Again Mary ignored his remark, smiling faintly through the dusk as she watched his obvious floundering. "No, a deed like that is too rare and fine for the author of it to keep hidden. Oh, if you could have been there with me this morning and seen that poor mother's face and her son's as they told about how the money came, you would have felt like crying for joy. I did. I couldn't help it. I broke down. I think I know now what heaven is like. It is like I felt at that moment. They were like two happy children, and I was happy, too, and grateful." Here Mary actually sobbed. "I was grateful to some unknown person who had saved me from—from the most humiliating thing that ever threatened me. I was willing to give my life rather than accept that aid from Albert Frazier, and it had come in that mysterious way like a gift from God at the very last moment. You must help me—help me find out who did it, Mr. Brown. Will you?"

He stared like a man in a bewildered dream. "Yes, yes," he stammered, "I will, but why bother about it now, anyway?"

"'Bother about it'! How can you use such words? You see, you are not in my place. You can't realize how I feel. I want to see him. I want to look into his face, as—as I am looking into yours now, and tell him just how I feel and what he has done for me. I want to repay him. I want to tell him that there is nothing—nothing under high heaven I would not do for him. I want him to tell me what to do in all this darkness that has gathered about me and is stifling hope and life out of me, young as I am. I want to be his faithful friend till the end of time. I want to serve him—to be his slave—anything."

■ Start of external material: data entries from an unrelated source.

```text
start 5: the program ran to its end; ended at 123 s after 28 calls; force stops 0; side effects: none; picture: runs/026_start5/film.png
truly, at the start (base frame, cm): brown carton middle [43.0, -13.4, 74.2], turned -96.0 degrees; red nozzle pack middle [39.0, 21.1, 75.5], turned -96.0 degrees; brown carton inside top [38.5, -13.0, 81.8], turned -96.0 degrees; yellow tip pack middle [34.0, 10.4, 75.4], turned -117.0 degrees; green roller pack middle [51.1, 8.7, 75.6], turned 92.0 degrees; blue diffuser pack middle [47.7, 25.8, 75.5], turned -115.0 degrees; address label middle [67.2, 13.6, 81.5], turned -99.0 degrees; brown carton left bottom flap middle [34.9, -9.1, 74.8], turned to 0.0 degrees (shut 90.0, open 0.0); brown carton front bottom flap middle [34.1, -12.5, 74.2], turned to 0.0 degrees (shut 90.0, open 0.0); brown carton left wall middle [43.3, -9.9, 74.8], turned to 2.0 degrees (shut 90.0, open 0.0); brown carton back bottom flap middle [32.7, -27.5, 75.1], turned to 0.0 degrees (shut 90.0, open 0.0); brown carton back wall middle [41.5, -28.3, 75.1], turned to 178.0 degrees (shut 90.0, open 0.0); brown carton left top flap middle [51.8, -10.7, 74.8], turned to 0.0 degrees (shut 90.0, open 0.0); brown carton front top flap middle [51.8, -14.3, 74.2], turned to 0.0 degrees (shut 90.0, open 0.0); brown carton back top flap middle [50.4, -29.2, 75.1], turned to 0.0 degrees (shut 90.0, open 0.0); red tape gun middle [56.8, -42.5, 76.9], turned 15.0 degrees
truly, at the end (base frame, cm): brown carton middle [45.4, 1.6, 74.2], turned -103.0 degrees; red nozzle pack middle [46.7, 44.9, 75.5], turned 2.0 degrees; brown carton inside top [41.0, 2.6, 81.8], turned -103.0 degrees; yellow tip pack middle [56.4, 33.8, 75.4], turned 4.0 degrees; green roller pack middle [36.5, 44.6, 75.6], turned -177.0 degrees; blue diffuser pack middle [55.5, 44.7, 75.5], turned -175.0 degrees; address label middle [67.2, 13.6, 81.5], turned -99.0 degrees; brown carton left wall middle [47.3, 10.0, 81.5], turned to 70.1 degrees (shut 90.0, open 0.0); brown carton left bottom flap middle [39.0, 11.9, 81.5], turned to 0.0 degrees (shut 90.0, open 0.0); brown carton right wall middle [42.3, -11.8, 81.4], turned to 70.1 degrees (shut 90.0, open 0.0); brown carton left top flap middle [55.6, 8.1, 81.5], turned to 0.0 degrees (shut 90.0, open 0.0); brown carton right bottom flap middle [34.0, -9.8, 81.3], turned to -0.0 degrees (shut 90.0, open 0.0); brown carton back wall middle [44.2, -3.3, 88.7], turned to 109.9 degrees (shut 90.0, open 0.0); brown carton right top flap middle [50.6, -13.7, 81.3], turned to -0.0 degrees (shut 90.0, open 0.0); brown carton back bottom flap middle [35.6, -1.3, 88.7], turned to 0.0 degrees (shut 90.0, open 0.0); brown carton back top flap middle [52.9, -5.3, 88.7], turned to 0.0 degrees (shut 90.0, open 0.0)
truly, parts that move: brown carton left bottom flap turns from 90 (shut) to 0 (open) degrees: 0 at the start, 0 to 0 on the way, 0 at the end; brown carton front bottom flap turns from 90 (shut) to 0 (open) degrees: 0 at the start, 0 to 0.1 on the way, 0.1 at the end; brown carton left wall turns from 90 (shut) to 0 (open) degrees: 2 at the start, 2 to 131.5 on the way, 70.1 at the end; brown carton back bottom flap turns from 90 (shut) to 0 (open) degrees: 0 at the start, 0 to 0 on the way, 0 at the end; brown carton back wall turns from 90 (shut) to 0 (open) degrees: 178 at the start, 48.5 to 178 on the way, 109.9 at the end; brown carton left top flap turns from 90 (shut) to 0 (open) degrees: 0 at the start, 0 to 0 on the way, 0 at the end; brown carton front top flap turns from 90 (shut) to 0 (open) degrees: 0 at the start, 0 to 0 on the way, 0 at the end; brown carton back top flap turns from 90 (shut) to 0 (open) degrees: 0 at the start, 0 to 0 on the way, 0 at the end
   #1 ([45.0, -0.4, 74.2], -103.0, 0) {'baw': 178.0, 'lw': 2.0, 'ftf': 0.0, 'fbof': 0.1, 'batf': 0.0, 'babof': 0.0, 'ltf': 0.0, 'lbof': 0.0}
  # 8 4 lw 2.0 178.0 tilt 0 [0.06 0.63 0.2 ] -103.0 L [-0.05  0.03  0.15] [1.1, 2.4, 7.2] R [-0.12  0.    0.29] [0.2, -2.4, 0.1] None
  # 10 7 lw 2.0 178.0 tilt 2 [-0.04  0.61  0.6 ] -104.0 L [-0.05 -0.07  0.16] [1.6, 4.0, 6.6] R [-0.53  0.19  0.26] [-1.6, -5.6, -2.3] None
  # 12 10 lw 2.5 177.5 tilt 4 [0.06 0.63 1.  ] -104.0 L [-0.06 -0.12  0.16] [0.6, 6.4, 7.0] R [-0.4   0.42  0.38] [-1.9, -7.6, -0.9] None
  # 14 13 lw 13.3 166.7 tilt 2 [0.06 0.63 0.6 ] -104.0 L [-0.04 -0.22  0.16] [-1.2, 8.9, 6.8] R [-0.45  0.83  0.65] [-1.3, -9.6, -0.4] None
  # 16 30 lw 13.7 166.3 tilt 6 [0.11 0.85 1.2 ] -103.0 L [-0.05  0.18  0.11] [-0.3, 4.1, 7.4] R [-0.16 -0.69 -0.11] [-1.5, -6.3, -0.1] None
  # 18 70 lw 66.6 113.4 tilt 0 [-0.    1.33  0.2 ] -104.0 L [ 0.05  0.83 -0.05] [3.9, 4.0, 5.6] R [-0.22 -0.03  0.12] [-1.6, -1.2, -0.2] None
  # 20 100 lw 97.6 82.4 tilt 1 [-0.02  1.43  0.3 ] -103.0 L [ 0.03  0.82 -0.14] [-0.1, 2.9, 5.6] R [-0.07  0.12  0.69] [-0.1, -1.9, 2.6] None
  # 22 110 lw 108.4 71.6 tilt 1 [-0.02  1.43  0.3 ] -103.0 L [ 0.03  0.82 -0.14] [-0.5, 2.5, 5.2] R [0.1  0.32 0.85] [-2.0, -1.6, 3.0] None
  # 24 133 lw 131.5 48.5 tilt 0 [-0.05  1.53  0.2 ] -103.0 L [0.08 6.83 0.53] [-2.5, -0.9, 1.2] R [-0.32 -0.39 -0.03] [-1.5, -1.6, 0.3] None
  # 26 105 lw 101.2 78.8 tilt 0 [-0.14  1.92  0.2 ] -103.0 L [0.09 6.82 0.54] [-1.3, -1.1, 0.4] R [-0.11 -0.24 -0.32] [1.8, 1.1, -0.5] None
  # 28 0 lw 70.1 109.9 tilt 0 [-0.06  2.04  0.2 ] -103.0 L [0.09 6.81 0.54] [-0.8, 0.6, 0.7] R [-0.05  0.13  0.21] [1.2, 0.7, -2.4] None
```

Charles rose to his feet awkwardly. "I—I see how you feel, Miss Rowland," he said. "But I am afraid I am keeping you from your duties. By the way, your father has gone over to Dodd's. He came by the field and asked me to tell you that he would not be back till about bedtime."

Mary got up also. She reached out and took his arm and walked with him to the other end of the veranda. He felt her hand trembling. She pressed his arm against her side. "You shall not go yet!" she cried, passionately. "I have been beating about the bush. I know that you did that thing. I've known it all day. No one else knows, but I do—and it has made me so happy. I could not have taken it from any one else, but I want to take it from you. I want to take it, because I know you wanted to give it. I know how you feel about me, and I want you to know how I feel about you."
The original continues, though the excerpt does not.